Именно идея определяет, по Достоевскому, жизнь человечества. Такова была идея Христа. И ненависть к идее у верующих вроде бы исследователей поневоле удивляет. Но идея, брошенная в массы, перестает быть идеей, то есть произведением ума личности. Массы не знают любви, как они не знают идей, особенно массы, организованные тоталитарными фюрерами, трихинами. Бердяев здесь на стороне Раскольникова: «Свобода не интересна и не нужна восставшим массам, они не могут вынести бремени свободы. Это глубоко понимал Достоевский. Фашистские движения на Западе подтверждали эту мысль, они стоят под знаком Великого Инквизитора – отказ от свободы духа во имя хлеба»[118].

А для Бердяева, как он всегда утверждал, идея свободы первичнее идеи совершенства. Но можно ли оправдать Бога на фоне массовых злодейств? Проблема, которую поставила после войны западная теология. Массы боятся свободы. А свобода – это дар Божий. В восстании масс – эрзац-свобода.

Он писал: «Масса вообще очень легко поддается внушению и приходит в состояние коллективной одержимости. <…> Искание вождя, который поведет за собой массы и даст избавление, разрешит все вопросы, означает, что все классические авторитеты власти, авторитеты монархий и демократий пали и необходима замена их новыми авторитетами, порожденными коллективной одержимостью масс»[119].

Эта коллективная одержимость не давала возможности человеку искать Бога.

И очень важно, что именно Раскольникову, чувствующему важность идеи, дается любовь, которая, как в «Божественной комедии» написал Данте, «движет солнце и светила». Но рай он не мог изобразить, в отличие от Данте. Кажется, Бердяев прав, говоря: «В иную мировую эпоху, в ином возрасте человека является Достоевский. <…> У него человек не принадлежит уже тому объективному космическому порядку, которому принадлежал человек Данте»[120].

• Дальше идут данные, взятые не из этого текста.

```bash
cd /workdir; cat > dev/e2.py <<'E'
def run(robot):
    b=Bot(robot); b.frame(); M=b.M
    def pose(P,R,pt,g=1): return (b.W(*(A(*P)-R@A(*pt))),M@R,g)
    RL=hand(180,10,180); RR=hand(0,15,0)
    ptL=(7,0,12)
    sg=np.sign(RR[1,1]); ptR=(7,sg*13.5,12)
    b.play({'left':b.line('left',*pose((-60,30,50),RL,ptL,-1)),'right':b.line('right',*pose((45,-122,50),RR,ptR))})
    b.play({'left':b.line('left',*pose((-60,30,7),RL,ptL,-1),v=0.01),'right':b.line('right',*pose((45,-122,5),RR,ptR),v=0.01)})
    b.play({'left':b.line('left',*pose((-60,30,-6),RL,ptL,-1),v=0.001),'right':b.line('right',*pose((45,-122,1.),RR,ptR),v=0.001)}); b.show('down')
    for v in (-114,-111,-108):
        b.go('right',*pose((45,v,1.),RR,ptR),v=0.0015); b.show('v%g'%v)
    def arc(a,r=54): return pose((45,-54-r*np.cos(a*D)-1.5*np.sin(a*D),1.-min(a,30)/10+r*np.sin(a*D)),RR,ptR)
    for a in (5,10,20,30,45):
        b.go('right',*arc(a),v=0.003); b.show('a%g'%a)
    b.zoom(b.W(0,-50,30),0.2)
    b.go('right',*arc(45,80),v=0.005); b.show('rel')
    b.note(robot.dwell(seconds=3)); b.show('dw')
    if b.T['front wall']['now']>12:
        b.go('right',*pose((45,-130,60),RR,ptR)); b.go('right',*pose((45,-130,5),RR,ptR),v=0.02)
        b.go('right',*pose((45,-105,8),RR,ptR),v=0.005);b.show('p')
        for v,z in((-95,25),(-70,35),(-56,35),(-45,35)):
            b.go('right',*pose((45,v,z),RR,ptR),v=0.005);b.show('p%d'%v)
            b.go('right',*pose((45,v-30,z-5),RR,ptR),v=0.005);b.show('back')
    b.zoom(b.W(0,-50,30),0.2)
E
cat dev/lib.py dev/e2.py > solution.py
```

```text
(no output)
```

Сандро Боттичелли. Данте Алигьери

Любовь, что движет солнце и светила

Придется эту заключительную главку снова начать с цитаты: «Как это случилось, он и сам не знал, но вдруг что-то как бы подхватило его и как бы бросило к ее ногам. Он плакал и обнимал ее колени. В первое мгновение она ужасно испугалась, и всё лицо ее помертвело. Она вскочила с места и, задрожав, смотрела на него. Но тотчас же, в тот же миг она всё поняла. В глазах ее засветилось бесконечное счастье; она поняла, и для нее уже не было сомнения, что он любит, бесконечно любит ее и что настала же наконец эта минута…<…> Слезы стояли в их глазах. Они оба были бледны и худы; но в этих больных и бледных лицах уже сияла заря обновленного будущего, полного воскресения в новую жизнь. Их воскресила любовь, сердце одного заключало бесконечные источники жизни для сердца другого». Соня – поддержка его в каторжном аду и проводник к другой жизни. Но, повторю, рай дан лишь намеком, как возможность. Что это значит? Бердяев произносит фразу жесткую, но очевидную для внимательного читателя: «В творениях своих Достоевский проводит человека через чистилище и ад. Он проводит его к преддверию рая. Но рай не раскрывается с такой силой, как ад»[121]. Достоевский оставляет лишь шанс, что любовь приведет героя в высшие эмпиреи: «Но тут уж начинается новая история, история постепенного обновления человека, история постепенного перерождения его, постепенного перехода из одного мира в другой, знакомства с новою, доселе совершенно неведомою действительностью. Это могло бы составить тему нового рассказа, – но теперешний рассказ наш окончен». Это, конечно, не просто земная любовь.